Faculty of Accounting and Financial Sciences of Petroleum University of Technology, National Iranian Oil Company is the oldest center of higher education in accounting in Iran. The Faculty was established in 1958, seven years after the nationalization of the oil industry, by the scholars such Prof. Hassan Sajjadi Nejad and Dr. Esmail Erfani with the support of Abdullah Entezam, then CEO of National Iranian Oil Company. The school started with 61 students from the Higher Institute of Accounting and Compliance with National Iranian Oil Company personnel launches.

== History ==

- Founded in 1958, seven years after the nationalization of the oil industry, by the scholars such Prof. Hassan Sadjadi Nejad, the father of accounting in Iran and Dr. Esmail Erfani with the support of Abdullah Entezam, then CEO of National Iranian Oil Company, by the name of "the Higher School of Accounting".
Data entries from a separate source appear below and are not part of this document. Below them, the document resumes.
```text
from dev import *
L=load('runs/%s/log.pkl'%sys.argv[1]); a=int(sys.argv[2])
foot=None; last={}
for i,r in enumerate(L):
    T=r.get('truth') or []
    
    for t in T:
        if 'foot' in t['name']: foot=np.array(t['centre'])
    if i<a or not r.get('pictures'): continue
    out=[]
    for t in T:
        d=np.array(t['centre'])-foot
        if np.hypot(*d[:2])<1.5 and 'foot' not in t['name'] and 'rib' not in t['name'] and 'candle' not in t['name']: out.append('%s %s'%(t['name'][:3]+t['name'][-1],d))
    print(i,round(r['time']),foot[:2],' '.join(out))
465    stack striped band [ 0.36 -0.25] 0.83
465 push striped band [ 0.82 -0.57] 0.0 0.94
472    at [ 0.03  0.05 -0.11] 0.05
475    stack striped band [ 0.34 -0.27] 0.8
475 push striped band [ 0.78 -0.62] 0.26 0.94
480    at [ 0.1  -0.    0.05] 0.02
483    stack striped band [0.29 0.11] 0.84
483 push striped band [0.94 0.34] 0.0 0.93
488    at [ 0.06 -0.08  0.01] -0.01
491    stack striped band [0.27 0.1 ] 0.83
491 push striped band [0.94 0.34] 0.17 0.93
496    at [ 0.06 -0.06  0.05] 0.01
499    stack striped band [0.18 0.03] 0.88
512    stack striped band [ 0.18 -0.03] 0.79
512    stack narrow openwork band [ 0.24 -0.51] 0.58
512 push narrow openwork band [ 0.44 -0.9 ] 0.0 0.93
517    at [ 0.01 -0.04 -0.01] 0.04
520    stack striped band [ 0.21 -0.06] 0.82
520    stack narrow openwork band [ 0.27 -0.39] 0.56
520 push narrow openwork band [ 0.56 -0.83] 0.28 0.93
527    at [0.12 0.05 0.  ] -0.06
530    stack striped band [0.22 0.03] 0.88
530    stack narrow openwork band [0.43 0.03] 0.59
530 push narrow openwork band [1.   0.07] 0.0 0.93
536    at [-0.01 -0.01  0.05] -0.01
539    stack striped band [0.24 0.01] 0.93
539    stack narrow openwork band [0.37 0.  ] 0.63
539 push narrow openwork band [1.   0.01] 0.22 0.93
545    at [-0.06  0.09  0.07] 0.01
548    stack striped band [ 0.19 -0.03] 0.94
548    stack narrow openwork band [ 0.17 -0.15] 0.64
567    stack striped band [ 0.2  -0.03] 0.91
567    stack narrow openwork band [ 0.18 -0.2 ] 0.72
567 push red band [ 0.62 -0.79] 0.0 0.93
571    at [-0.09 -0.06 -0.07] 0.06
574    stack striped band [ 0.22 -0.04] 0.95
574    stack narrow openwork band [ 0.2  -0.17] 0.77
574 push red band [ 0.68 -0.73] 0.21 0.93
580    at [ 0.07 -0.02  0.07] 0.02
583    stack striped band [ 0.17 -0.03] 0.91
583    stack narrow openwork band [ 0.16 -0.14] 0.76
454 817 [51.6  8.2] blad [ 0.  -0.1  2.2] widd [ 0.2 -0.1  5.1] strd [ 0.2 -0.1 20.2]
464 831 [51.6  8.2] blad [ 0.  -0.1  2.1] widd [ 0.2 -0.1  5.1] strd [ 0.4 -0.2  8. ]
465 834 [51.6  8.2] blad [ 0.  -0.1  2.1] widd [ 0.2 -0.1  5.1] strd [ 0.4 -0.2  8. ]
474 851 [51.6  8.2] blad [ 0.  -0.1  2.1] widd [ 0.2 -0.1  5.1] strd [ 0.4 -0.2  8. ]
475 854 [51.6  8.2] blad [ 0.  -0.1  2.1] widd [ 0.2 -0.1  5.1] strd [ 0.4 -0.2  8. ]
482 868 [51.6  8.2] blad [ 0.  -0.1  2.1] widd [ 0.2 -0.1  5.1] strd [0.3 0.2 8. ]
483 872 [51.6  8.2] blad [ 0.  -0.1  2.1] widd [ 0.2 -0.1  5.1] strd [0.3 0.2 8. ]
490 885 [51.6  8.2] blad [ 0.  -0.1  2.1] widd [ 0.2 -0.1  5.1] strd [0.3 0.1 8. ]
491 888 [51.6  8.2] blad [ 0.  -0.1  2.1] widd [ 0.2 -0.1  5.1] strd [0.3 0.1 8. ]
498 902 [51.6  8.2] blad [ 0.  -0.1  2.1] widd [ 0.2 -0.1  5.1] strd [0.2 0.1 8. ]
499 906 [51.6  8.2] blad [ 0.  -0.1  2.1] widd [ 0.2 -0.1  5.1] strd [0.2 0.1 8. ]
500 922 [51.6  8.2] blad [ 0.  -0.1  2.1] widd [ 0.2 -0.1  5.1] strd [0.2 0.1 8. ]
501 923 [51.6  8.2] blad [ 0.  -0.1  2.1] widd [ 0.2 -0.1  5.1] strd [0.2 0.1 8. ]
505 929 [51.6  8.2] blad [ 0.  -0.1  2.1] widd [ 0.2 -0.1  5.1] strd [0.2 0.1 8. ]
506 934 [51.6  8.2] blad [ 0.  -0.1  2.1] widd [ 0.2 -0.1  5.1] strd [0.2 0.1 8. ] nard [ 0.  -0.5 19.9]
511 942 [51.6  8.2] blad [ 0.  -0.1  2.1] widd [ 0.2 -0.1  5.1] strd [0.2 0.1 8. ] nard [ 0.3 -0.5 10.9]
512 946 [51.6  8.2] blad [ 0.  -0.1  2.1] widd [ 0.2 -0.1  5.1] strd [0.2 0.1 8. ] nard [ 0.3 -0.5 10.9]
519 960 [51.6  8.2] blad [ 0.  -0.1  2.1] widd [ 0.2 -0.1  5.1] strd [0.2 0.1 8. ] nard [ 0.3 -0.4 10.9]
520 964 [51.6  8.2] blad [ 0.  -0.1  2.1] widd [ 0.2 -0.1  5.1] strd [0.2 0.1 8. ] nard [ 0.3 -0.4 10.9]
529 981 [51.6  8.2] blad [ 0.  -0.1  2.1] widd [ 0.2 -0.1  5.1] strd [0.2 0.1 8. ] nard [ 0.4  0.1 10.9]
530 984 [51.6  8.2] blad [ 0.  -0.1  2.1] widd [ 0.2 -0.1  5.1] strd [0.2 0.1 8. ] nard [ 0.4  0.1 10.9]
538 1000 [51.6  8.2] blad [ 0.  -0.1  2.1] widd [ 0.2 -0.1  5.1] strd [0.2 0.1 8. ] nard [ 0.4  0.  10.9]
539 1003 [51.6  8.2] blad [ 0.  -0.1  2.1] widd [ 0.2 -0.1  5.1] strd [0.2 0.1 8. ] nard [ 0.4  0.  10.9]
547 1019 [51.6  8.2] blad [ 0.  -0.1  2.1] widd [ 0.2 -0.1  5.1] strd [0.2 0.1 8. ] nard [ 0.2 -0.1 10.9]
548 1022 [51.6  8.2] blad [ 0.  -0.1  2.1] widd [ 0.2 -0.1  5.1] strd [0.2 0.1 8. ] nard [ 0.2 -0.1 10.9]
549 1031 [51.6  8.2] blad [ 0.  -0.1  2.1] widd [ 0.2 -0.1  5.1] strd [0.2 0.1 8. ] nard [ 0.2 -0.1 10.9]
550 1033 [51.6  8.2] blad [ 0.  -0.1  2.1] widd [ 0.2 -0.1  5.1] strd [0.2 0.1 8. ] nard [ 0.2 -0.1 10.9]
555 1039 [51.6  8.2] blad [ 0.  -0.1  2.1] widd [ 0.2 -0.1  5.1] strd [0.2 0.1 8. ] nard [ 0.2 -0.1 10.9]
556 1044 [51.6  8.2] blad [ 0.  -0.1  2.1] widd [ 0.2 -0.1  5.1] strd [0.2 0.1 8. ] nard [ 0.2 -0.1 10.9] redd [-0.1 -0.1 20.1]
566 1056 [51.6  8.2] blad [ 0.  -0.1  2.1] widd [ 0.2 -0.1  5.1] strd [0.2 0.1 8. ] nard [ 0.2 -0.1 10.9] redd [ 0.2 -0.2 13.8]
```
- In 1962, the students of the first class of Accounting were graduated.
- In 1972 the Higher School of Accounting renamed to "School of Accounting and Financial Sciences of National Iranian Oil Company".
- After the Iranian Revolution of 1979, merged with the Allameh Tabatabai University, but in 1988 started its career under the name of "School of Accounting and Financial Sciences of the National Iranian Oil Company".
- In 1989 the School of Accounting and Finance merged with the Petroleum University of Technology and now is known as the Tehran Faculty of Accounting, Economics, and Management (N.I.O.C. school of Accounting and Finance).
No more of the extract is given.